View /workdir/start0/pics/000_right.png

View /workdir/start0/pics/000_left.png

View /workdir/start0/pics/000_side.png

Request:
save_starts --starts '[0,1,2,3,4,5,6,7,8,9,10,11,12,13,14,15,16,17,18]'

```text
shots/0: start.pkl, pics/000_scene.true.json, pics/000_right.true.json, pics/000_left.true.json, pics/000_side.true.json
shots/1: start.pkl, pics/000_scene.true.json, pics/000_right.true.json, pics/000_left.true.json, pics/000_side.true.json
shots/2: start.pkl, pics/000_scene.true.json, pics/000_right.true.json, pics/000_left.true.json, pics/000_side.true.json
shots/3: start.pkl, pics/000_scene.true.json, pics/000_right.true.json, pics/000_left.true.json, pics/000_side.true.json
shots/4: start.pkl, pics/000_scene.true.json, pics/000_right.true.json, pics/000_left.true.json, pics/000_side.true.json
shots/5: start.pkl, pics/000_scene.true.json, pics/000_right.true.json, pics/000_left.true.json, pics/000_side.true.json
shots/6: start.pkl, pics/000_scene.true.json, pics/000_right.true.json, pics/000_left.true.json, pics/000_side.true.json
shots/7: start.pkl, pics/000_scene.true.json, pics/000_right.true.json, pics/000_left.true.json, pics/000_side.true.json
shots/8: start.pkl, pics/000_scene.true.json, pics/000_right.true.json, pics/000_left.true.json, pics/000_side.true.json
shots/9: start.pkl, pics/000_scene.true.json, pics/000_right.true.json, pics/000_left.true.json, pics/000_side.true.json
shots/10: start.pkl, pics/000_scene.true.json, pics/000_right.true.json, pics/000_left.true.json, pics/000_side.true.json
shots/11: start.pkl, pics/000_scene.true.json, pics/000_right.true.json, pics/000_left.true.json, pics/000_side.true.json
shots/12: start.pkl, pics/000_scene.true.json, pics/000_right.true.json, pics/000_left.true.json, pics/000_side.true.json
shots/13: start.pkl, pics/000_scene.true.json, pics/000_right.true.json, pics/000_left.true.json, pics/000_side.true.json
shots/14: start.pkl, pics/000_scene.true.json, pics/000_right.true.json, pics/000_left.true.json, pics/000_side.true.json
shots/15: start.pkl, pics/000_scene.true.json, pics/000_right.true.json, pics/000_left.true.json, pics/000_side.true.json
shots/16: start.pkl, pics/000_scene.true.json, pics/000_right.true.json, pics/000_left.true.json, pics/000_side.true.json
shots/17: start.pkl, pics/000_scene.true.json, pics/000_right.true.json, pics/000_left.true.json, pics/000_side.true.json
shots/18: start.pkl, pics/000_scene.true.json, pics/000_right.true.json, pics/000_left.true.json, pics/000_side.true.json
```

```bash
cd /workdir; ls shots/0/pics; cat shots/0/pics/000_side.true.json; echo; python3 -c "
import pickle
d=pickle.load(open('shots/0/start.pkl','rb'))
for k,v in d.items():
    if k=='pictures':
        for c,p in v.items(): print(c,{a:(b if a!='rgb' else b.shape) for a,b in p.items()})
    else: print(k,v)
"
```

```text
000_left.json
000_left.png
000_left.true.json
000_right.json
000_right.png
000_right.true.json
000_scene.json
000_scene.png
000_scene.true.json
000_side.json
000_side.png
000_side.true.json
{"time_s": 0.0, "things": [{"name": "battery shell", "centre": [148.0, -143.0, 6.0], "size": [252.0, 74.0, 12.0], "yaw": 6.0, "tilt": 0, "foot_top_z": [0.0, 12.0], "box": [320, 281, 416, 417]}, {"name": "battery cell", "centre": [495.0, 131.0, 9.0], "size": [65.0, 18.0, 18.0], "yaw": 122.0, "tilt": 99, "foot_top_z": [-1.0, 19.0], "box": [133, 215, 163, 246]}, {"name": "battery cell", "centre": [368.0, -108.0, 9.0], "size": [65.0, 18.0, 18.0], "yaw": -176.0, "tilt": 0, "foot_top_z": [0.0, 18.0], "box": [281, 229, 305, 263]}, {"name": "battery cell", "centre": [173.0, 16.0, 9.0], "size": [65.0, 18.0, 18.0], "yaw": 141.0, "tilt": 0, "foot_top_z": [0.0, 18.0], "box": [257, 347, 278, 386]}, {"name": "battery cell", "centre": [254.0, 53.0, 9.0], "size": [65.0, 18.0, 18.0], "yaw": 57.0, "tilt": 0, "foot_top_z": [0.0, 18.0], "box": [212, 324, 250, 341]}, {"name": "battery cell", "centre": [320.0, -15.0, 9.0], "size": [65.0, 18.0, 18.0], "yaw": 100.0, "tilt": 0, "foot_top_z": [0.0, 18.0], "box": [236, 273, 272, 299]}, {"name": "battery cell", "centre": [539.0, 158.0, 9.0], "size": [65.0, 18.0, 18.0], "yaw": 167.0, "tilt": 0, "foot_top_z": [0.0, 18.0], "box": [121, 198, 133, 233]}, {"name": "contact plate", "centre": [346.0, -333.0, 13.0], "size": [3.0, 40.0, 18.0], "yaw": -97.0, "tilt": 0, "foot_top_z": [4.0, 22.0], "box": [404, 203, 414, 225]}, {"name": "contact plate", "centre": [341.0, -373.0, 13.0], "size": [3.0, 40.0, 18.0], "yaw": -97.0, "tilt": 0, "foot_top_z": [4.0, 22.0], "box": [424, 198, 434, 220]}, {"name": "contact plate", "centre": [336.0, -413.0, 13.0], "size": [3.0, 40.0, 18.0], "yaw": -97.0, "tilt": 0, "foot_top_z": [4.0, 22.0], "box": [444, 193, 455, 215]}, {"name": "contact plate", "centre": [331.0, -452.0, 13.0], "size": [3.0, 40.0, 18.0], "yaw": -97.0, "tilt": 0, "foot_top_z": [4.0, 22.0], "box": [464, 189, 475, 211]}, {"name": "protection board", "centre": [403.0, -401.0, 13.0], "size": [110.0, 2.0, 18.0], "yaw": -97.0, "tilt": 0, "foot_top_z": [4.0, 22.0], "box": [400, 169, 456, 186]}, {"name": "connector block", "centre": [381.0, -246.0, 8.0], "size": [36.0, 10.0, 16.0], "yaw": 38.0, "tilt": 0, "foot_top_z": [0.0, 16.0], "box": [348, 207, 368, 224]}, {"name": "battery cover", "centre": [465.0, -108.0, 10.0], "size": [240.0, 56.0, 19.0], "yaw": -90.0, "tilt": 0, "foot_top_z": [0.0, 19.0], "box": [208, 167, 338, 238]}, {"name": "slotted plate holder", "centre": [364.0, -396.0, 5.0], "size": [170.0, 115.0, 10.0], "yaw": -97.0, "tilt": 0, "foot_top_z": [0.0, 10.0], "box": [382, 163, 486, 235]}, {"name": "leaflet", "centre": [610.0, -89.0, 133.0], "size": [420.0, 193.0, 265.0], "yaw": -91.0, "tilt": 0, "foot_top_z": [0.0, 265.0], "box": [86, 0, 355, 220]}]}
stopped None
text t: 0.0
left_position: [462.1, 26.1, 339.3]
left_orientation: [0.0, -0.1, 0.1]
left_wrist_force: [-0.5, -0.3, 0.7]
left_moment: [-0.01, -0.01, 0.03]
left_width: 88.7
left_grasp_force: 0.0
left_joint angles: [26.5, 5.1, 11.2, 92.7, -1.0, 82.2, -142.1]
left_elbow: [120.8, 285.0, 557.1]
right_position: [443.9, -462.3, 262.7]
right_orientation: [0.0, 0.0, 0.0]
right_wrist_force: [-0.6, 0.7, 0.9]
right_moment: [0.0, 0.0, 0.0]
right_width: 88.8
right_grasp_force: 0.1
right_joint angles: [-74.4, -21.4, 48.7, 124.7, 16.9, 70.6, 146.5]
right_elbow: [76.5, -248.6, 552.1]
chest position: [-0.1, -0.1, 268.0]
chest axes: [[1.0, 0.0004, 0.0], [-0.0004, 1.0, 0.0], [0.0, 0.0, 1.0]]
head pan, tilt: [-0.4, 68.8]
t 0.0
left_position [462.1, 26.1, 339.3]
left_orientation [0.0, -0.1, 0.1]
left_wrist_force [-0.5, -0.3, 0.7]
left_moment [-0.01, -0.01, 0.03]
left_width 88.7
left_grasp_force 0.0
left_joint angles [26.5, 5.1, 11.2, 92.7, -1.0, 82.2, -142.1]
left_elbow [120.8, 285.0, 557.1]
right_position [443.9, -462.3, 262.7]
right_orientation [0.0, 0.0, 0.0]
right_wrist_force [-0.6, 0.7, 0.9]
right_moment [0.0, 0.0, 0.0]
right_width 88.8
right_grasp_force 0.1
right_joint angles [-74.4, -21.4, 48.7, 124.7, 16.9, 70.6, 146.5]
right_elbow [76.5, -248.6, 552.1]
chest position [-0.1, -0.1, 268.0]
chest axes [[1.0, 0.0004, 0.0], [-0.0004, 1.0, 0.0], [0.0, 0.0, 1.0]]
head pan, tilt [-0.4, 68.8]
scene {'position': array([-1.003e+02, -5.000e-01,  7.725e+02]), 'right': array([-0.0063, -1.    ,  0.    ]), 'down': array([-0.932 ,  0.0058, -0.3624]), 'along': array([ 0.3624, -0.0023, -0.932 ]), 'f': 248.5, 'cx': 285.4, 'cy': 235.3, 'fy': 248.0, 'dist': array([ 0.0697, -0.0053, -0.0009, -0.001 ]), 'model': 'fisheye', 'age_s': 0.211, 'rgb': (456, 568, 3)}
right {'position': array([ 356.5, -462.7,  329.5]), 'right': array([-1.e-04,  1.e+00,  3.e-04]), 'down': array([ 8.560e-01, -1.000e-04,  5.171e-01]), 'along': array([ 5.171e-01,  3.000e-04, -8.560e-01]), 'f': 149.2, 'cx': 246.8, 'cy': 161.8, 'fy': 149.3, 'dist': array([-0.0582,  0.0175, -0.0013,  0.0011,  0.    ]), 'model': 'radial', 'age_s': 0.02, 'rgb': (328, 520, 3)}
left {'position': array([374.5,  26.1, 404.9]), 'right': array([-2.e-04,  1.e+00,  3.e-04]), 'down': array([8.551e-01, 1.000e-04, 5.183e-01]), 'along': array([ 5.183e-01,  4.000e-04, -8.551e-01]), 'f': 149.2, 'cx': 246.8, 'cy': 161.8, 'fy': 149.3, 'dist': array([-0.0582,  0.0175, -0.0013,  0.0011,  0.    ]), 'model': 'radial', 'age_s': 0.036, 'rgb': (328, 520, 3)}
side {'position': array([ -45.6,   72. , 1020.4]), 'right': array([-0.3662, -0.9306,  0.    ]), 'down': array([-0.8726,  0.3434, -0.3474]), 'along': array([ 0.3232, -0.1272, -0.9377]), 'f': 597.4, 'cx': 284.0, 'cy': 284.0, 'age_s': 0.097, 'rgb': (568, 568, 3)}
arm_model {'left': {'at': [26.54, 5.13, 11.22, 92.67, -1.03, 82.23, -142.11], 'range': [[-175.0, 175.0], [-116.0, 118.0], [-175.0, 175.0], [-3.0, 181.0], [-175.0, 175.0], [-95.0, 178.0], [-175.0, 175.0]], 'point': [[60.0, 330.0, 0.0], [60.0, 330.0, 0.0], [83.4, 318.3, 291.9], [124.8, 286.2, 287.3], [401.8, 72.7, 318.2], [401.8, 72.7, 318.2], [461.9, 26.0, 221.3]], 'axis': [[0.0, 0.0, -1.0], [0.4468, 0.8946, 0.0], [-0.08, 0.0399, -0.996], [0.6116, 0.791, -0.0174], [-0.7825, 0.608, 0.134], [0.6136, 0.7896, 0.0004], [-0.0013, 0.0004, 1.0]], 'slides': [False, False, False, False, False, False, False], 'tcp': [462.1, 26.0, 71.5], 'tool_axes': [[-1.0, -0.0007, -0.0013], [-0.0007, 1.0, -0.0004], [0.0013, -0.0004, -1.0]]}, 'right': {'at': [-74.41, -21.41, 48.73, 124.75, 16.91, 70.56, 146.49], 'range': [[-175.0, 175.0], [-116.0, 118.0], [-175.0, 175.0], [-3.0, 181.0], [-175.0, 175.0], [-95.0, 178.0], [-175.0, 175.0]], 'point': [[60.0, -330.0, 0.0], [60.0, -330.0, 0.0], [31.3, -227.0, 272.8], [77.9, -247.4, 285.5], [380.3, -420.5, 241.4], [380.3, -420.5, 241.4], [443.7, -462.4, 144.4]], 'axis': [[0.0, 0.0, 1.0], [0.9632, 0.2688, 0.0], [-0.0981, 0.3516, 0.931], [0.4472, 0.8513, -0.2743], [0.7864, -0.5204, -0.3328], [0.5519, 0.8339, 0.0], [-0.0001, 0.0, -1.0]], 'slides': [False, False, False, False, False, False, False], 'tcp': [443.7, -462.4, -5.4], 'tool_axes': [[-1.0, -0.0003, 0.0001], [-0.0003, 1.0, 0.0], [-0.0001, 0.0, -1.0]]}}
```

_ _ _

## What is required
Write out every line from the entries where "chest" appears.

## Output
chest position: [-0.1, -0.1, 268.0]
chest axes: [[1.0, 0.0004, 0.0], [-0.0004, 1.0, 0.0], [0.0, 0.0, 1.0]]
chest position [-0.1, -0.1, 268.0]
chest axes [[1.0, 0.0004, 0.0], [-0.0004, 1.0, 0.0], [0.0, 0.0, 1.0]]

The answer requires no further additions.